At the very least, D’Amato could have attempted a much more manageable field goal with a few more yards gained.
Was Cal blowing its coverage assignments on the game-winning 72-yard touchdown pass to Devin Smith acceptable? Absolutely not.
Was Maynard’s interception on the potential game-tying drive okay either? Not at all.
However, neither the defense nor Maynard should have been in their respective positions in the first place. Both did their job, while both Tedford and D’Amato failed to do theirs.
That said, the "winner" in the headline of this slide may need an asterisk based off the final score of the game.
The Cal Bears are down—and potentially out for the season.
This was an absolutely gut wrenching loss in the early part of the 2012 campaign.
Cal had just recovered from an opening game loss with a romp over Southern Utah in Week 2.
Now in the third week, it had one of its toughest, if not most challenging matchup of the season. It had to travel to the Ohio State and square off against the 12th-ranked team with an explosive offense.
All signs pointed to a total blowout, but Cal utterly scoffed at the notion. They were primed to attain glory in an upset fashion and would have done so if a kicker had simply done his job.
Three missed field goals transformed into successful conversions would have made the score 37-35 in favor of the road team.
But revisionist history cannot help the Golden Bears at this time.

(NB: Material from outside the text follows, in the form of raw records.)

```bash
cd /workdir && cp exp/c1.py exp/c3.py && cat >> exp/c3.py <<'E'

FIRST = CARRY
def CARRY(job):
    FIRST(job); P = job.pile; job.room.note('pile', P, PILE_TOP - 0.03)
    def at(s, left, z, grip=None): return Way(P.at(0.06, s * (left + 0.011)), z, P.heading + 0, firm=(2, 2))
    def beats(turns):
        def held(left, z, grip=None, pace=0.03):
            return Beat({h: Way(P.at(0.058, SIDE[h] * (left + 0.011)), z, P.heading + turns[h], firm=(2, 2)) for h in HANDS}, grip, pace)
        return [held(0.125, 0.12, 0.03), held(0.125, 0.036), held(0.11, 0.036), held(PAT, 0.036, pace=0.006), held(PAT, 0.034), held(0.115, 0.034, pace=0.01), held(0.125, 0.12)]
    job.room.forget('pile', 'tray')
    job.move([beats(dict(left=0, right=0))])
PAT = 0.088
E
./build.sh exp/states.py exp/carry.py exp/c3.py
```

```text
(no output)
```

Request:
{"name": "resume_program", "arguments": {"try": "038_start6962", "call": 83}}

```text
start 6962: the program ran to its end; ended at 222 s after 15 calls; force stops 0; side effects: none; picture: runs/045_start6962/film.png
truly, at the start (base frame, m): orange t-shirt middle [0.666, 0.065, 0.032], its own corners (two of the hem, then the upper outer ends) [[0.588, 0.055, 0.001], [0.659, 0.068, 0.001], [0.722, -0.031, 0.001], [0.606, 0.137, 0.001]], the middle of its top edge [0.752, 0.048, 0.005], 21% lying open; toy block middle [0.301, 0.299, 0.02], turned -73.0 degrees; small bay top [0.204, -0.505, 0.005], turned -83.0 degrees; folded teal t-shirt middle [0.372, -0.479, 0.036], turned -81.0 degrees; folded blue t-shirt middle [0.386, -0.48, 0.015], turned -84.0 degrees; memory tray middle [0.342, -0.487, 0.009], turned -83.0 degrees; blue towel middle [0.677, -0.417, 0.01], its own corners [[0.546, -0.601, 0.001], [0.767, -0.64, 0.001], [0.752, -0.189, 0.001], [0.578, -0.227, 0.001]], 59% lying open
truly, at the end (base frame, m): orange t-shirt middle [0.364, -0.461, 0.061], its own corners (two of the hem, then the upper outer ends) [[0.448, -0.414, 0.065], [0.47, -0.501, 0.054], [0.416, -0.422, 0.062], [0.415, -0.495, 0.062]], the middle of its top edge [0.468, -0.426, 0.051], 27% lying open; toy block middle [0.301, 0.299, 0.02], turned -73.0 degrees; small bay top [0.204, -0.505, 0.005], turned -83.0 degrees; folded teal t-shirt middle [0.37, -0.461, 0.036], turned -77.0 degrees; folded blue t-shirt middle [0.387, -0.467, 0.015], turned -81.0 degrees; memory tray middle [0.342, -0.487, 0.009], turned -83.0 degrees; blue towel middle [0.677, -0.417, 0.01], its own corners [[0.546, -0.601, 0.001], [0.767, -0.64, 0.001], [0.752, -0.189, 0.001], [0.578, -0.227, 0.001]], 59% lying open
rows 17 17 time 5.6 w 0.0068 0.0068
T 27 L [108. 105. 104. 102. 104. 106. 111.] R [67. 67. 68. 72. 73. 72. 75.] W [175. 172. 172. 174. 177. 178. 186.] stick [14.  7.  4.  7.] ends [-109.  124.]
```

They must now travel to USC, their archrival and former No. 2 team in the nation (now No. 12). The Trojans are seething from their unexpected defeat at Stanford and will be firing on all cylinders.
Cal will lose their first Pac-12 matchup of the season. It then goes through a relative murderer’s row of underrated squads in Arizona State and Washington State, mixed in with games against top-20 teams in UCLA and Stanford.
It would be lucky to emerge 1-3 in those games. At the very best, Cal will be 2-6 on the season with a 1-4 record against its division opponents.
Unfortunately, there is a little chance that the Cal Bears will reverse their fate.
The 2012 season will be a lost cause.